Saturday, August 09, 2008

The Environmental Trail #1

My first big steps down the trail of environmental consciousness were through the book "Serve God, Save the Planet," but really I was preparing for those steps throughout my life. Appreciating the beauty, fragility and interconnectedness of nature as a whole has long been a part of my life through early camping trips with my family, campouts with the Boy Scouts, and then adventures planned by my friends and me. So if you really wanted to follow or just understand the process that brought me here, to my current thoughts, you really need to start out there. Go walk in the woods. Go float a river. Fly a kite. Watch birds. Sleep under the stars in your backyard. Visit a national park.

I think that going to these places, experiencing these "outdoor" type things, is more than just appreciating the beauty of the world around us, although that is a very good reason to go do those things. Instead, I think the importance comes more from the act of remembering that these places foster.

When we live in cities, in suburbs, we forget that we are actually dependent on the nature around us for our very survival. Food does not magically spring up at grocery stores. Gasoline does not condense out of the air into the fuel pumps. Electricity does not spontaneously and naturally flow through the wires that run to our houses and places of employ. Everything we do depends intimately on the natural world.
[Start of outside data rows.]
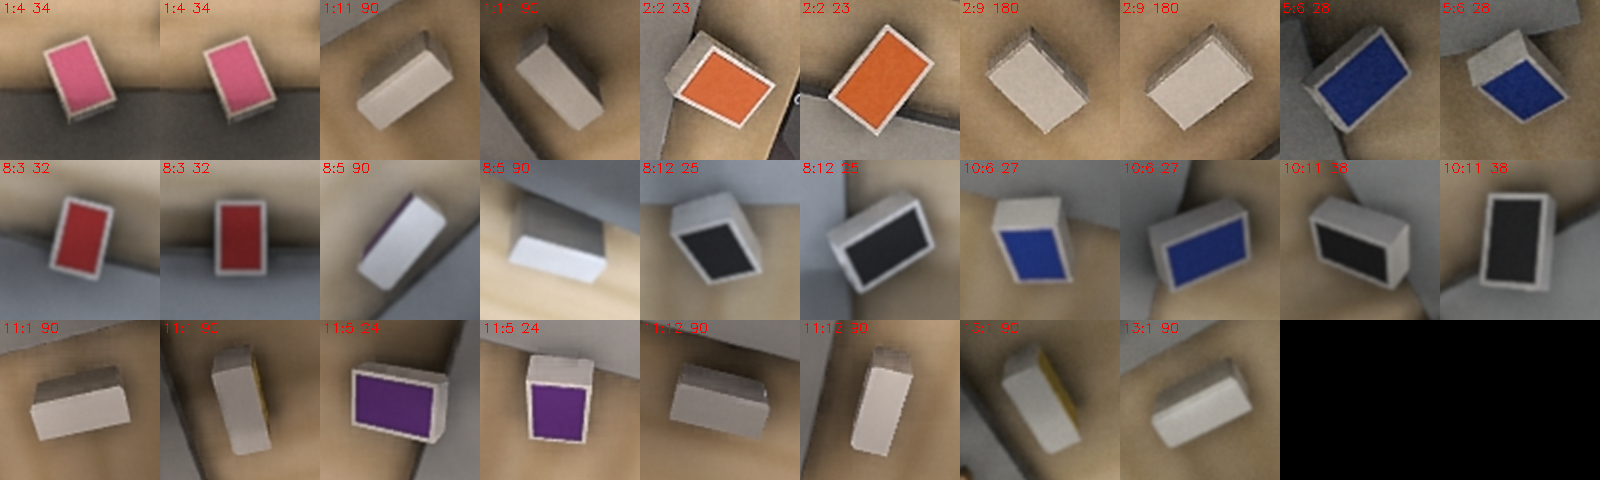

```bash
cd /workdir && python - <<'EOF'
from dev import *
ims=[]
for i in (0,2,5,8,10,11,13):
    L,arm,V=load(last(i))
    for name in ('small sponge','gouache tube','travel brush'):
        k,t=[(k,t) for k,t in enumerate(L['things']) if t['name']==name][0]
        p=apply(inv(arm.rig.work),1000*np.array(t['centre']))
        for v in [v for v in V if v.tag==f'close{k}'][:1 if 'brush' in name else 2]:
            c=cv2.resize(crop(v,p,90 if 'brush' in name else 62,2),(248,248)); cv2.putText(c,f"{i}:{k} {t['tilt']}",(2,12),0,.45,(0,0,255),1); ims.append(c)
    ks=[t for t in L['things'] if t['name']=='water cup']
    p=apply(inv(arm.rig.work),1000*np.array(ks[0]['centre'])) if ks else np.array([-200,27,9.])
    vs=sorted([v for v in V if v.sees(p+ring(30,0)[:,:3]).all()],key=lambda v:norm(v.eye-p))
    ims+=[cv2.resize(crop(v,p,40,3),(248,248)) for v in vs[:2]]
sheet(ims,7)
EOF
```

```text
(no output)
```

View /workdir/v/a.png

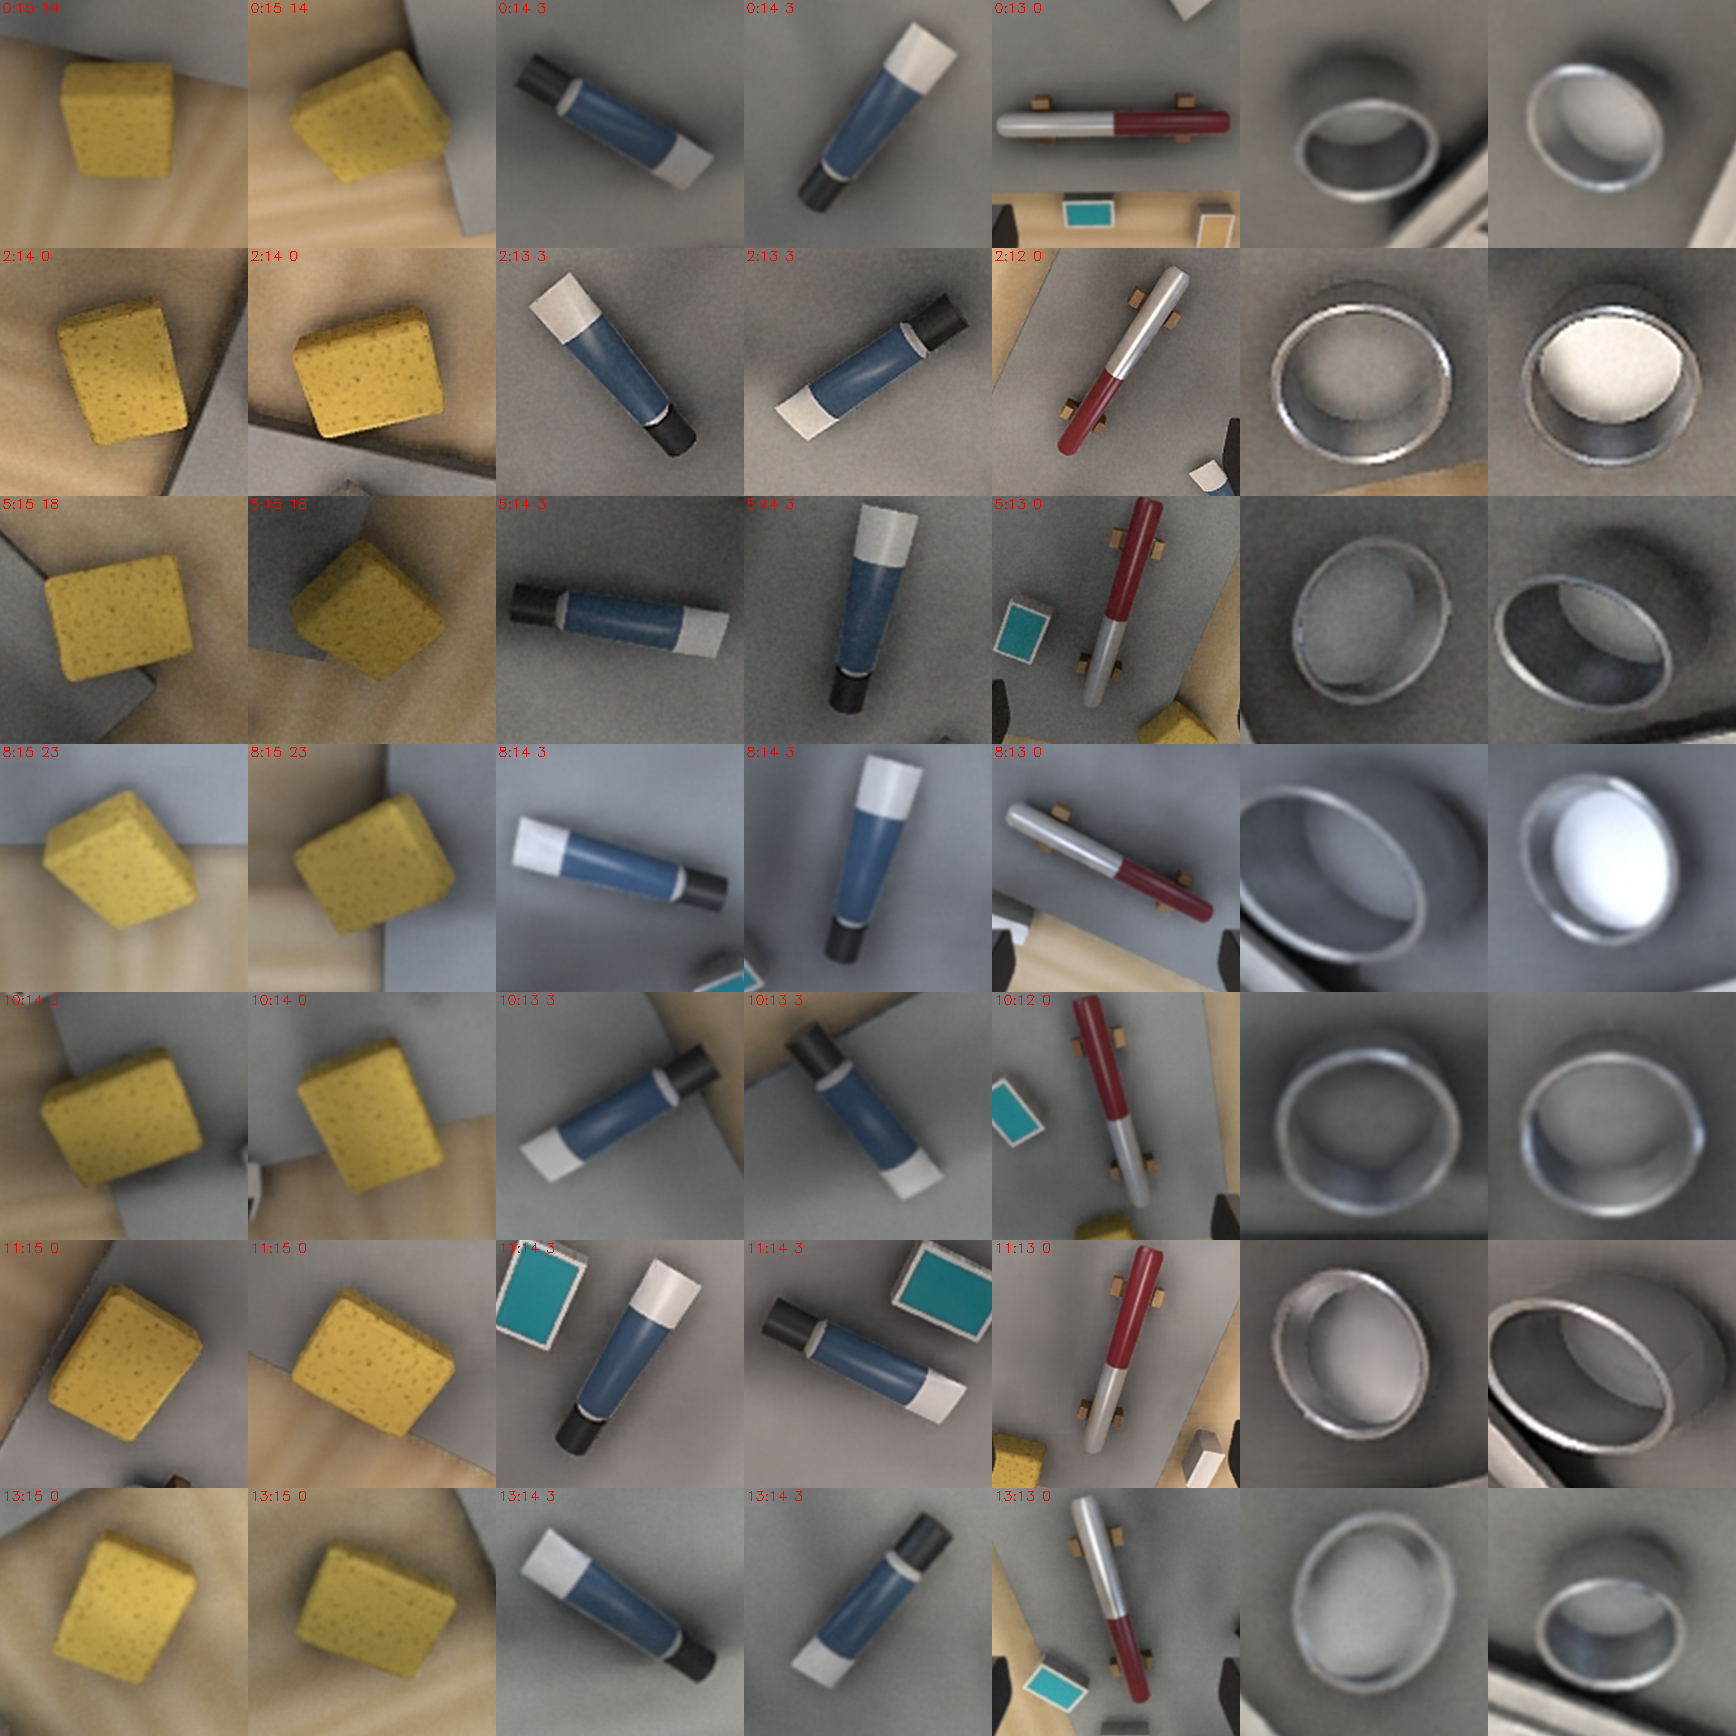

Everything we see, whether a house, a car, a pair of Nike shoes, or the fajitas you ate last night for dinner, all of it comes from Nature. Someone mined the metal, harvested the grain, raised the beef, cut the trees...whatever the base product might be.

The processes that companies use to give us our modern conveniences affect us in myriad ways. The electricity that runs a factory comes from coal that was strip mined out of hills - probably in West Virginia or other Appalachian states. Many of the machines that mill, stitch, or assemble require some kind of cooling...which usually comes from our streams and lakes. This water is fed in, and used to cool down the machines, making the water hot. It goes back into the source from which it was drawn. And that is the most benign interaction with the local water ways. Chemicals might be added in order to dye or treat fabrics, to wash products, to make a special finish. This chemical water solution will often be dumped back into the rivers and lakes. Heat and air and vapors from chemical processes are also loosed into the air, floating on air currents to surrounding areas, or countries a world away.

These interactions are found just in the creation of a product. Our air, our water, our land is forever altered by each and every thing we create.

So when I read "Serve God, Save the Planet" I already had a sense of this interdependence. SGSP serve to take that interdependence and make it tangible. I had numbers - quanities of waste, cost of electricity. I had stories - devastating increases in environmental diseases and the damage they wrought on families. Most importantly, I also had solutions - I had actions, choices, presented in such a way that my own impact, while small, was still significant.

I began to conserve.

3 comments:

Adam said...

I assume you will be taking us along and describing your major changes (or minor ones that add up).

I will start... Not that I didn't have the desire to recycle before, but because of a recent visit by a good tall guy, we now have a paper bag full of items ready to be recycled.

Dana said...

Hello,

Cory Driver suggested I talk with you soon. I'm a senior at Purdue and applying for Teach For America. If you have some time this month, I would really appreciate hearing your experiences. My e-mail address is drslater@purdue.edu.

Thanks,
Dana Slater

TonyB said...

jake~

you better start posting on this blog again or else i will stop checking it. :) that is a threat from a friend.